The 'Reason' You Found Doesn't Actually Exist
“It isn’t that you did something that caused the change. The change was going to happen anyway. You just happened to be standing at the bend where luck turned.”
I used to be really good at finding reasons for things.
My favorite takeout spot was amazing last week, so I recommended it to a friend. He went and said it was just okay. I told myself, “Maybe they swapped chefs.”
A while back I was watching a match. The commentator said, “This player crushed the first round—the pressure is going to hit him in round two.” A bit later he flipped it: “This one messed up round one, so now there’s no weight on his shoulders. He’ll bounce back in round two.” Both takes sounded reasonable. But he didn’t actually know anything. He saw an outcome and invented a plausible reason for it.
You’ve probably done the same thing:
You broke your personal running record this week and decided the new shoes really do make a difference—and then the next week you dropped right back to normal. You posted something on Xiaohongshu that went off, and you thought you’d cracked the algorithm, but your next post flopped. You had an amazing first date with someone, thought you’d found your soulmate, but the second date felt awkward and you spent the night replaying which sentence you screwed up.
Every one of those judgments feels natural. Every one of them could be wrong.
The real reason is: there is no reason. The good regresses down. The bad regresses up.
Statistics calls this regression to the mean: any extreme performance, good or bad, will automatically drift back toward the average on the next try. You don’t have to do anything. There doesn’t have to be a cause. It’s pure mathematical probability.

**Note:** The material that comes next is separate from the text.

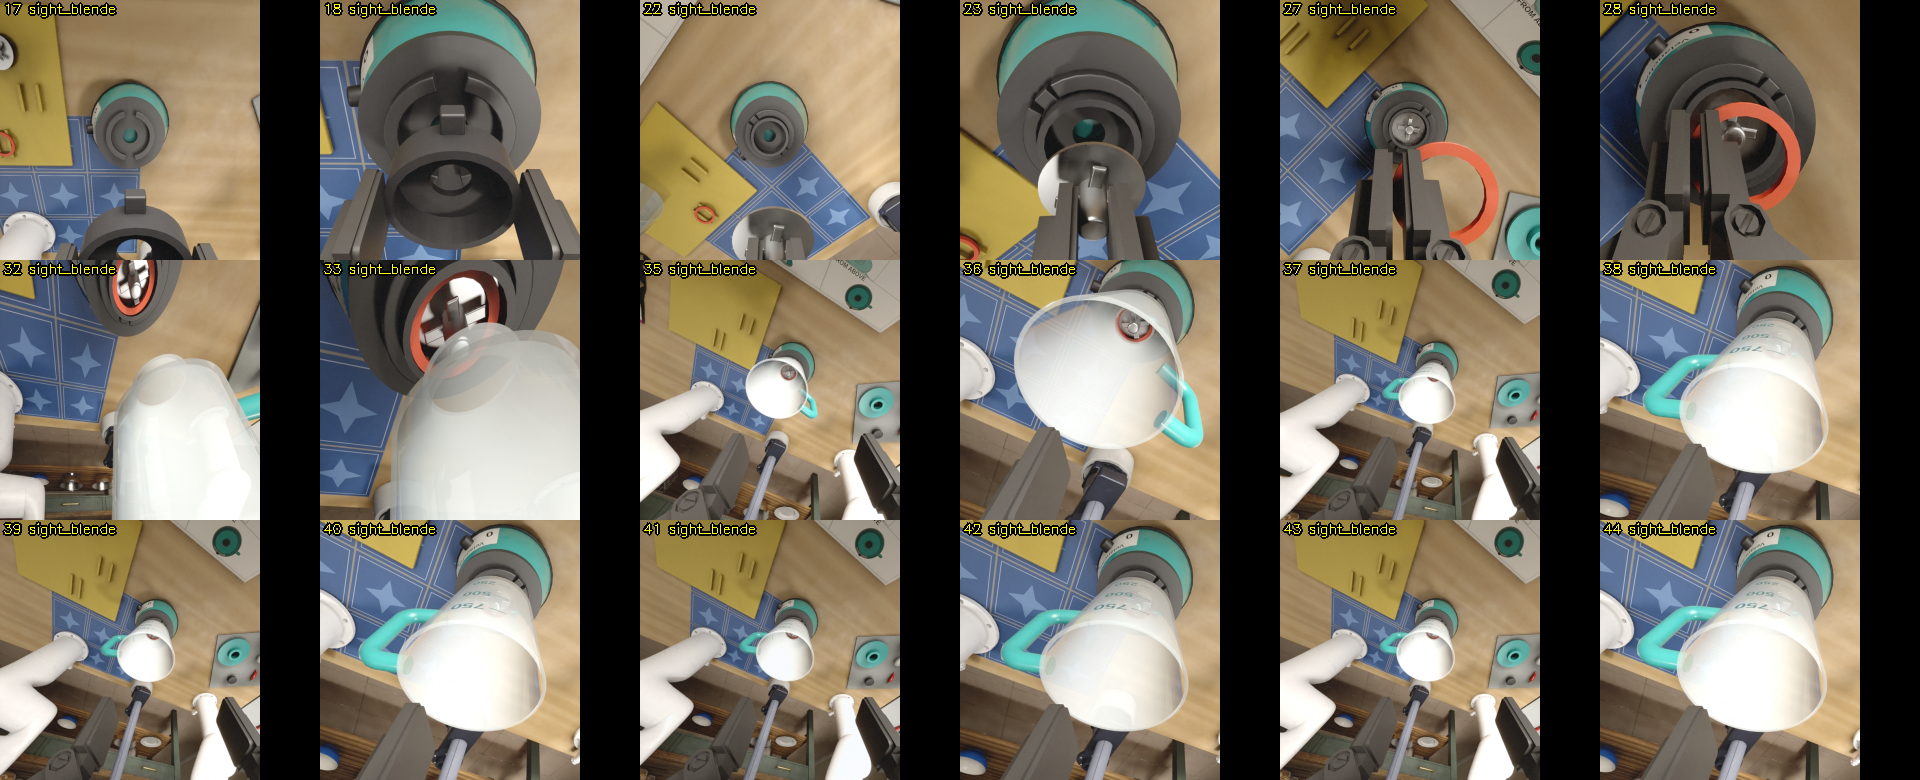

But we can’t stop ourselves from looking for a reason
The moment something happens, the brain automatically goes hunting for cause and effect. It isn’t a choice; it’s a reflex. The brain cannot sit with the phrase “no reason.” And regression to the mean, annoyingly, is not a “reason.” It’s just a mathematical fact.
The worst day of your cold, you drank ginger tea. Two days later you felt better. You said the ginger worked. But a cold gets better on its own. The worst day was the bottom of the curve, and from there the only direction was up. You happened to do something at the bottom; that doesn’t mean that thing fixed you.
You text someone, and they reply instantly for three days straight. You think it’s going somewhere. Day four their replies get slow, and you start dissecting whether you said too much. Maybe they were just free those three days, and got busy on day four.
You pass three rounds of interviews and feel invincible. The fourth round rejects you, and you spend the night replaying one question you think you answered badly. Maybe the interviewer was just in a flat mood that day, or someone slightly better happened to be ahead of you in line.
It isn’t that you did something that caused the change. The change was going to happen anyway. You just happened to be standing at the bend where luck turned.
Let Go of the “Why”
The world owes you an explanation, but the world isn’t going to give you one. So you make up your own.
But if we accept that things naturally fluctuate—the good regresses down, the bad regresses up—we realize we don’t need that reason at all.